By Sangwani Joseph Nkhwazi
Last December, I had an interesting conversation with the director of a Non-governmental Organistion (NGO) in Malawi. It was before Christmas and as is usually the case with such a time of the year, most companies were preparing for the festive season, with Christmas parties aplenty and talk of presents for the children punctuating many conversations.
We talked about several things, the NGO’s projects, the business and investment climate in Malawi, the Constitutional court election case, Brexit, but the conversation centred around institutional bottlenecks associated with funding, and some of the fundamental challenges which restricted the activities of local NGO’s, and which prevented the creation of sustainable funding solutions.
He said most of the international organisations and funding agencies are not interested in investing in capacity building or financial sustainability of local NGOs. Not that it is their responsibility to do so, but everybody seemed to think that it’s somebody else’s issue or that the local NGO ought to figure sustainability out themselves, which is probably a fair stance. But of course they never do; not when their time is almost wholly invested in delivering projects, data collection (often on behalf of the very same international organisations) and in all-year-round fundraising efforts among other time-consuming day to day tasks.
One of the phrases he used several times during our conversation (and which got me thinking) was “We are all chasing after the few resources available“.
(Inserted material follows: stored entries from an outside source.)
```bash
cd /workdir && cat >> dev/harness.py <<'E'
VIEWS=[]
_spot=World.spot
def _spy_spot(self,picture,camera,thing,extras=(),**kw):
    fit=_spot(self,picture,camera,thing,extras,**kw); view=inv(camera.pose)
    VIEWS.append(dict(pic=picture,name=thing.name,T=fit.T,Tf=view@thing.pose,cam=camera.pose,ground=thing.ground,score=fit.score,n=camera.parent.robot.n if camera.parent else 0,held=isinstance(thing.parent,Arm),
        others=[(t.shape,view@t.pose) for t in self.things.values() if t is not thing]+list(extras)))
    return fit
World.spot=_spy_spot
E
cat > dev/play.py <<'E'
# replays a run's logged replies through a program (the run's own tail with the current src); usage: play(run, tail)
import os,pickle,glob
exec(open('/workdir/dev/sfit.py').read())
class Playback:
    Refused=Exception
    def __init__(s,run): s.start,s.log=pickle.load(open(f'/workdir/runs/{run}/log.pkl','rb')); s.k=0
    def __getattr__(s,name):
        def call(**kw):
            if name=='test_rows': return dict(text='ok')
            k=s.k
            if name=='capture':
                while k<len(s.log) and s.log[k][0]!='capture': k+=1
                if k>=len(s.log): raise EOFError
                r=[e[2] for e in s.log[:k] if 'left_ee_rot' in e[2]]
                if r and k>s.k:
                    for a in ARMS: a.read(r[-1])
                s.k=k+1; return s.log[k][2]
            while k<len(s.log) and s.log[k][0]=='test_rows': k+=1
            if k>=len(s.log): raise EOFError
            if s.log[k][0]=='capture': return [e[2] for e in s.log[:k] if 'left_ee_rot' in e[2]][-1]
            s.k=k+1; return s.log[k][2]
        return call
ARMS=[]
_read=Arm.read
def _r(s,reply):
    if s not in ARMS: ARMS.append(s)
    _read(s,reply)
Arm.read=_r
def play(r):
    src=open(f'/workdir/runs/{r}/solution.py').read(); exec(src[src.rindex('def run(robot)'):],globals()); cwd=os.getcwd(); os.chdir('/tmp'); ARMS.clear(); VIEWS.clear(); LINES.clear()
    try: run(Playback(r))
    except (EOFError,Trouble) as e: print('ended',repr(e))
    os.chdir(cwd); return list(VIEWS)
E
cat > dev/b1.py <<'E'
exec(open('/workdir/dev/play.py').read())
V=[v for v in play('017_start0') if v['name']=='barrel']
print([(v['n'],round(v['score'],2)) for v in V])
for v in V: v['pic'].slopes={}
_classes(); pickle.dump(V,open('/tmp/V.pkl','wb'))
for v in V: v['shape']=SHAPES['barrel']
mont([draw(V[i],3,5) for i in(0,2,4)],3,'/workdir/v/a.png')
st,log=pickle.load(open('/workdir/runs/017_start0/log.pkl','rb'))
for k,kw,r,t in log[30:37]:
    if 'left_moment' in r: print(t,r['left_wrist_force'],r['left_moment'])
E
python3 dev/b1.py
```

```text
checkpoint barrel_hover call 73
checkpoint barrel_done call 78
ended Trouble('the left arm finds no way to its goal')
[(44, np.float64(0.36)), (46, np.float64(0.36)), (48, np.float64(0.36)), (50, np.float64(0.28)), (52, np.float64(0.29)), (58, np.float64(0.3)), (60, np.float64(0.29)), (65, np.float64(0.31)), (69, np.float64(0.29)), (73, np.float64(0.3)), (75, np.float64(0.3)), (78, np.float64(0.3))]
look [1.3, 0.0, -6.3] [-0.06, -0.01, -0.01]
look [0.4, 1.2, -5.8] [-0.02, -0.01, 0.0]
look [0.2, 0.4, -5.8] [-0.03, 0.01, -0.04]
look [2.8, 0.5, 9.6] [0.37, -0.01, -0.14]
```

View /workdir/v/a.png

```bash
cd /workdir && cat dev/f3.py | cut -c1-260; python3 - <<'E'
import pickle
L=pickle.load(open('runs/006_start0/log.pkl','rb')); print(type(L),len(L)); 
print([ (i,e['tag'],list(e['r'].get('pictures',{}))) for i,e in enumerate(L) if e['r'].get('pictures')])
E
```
Essentially that if a small NGO is based in a third world country which was considered one of the poorest in the world, then their chances of survival were predicated on how much money international NGO’s (iNGO) gave them to supplement their income; in any case they did not have any large corporate donors who donated huge sums of money directly to them, and their own fundraising projects wouldn’t pull in high enough sums for long-term planning. So with all this talk of trade-not-aid, if the iNGO pulled the plug on funding for the local NGO to be weaned of such aid, out goes the baby with the bathwater!
He said successive administrations of the government hadn’t invested sufficiently in services and infrastructure for the country to be an attractive option for foreign investment, or for home-grown industry to be able to support the relatively large number of NGO’s that existed.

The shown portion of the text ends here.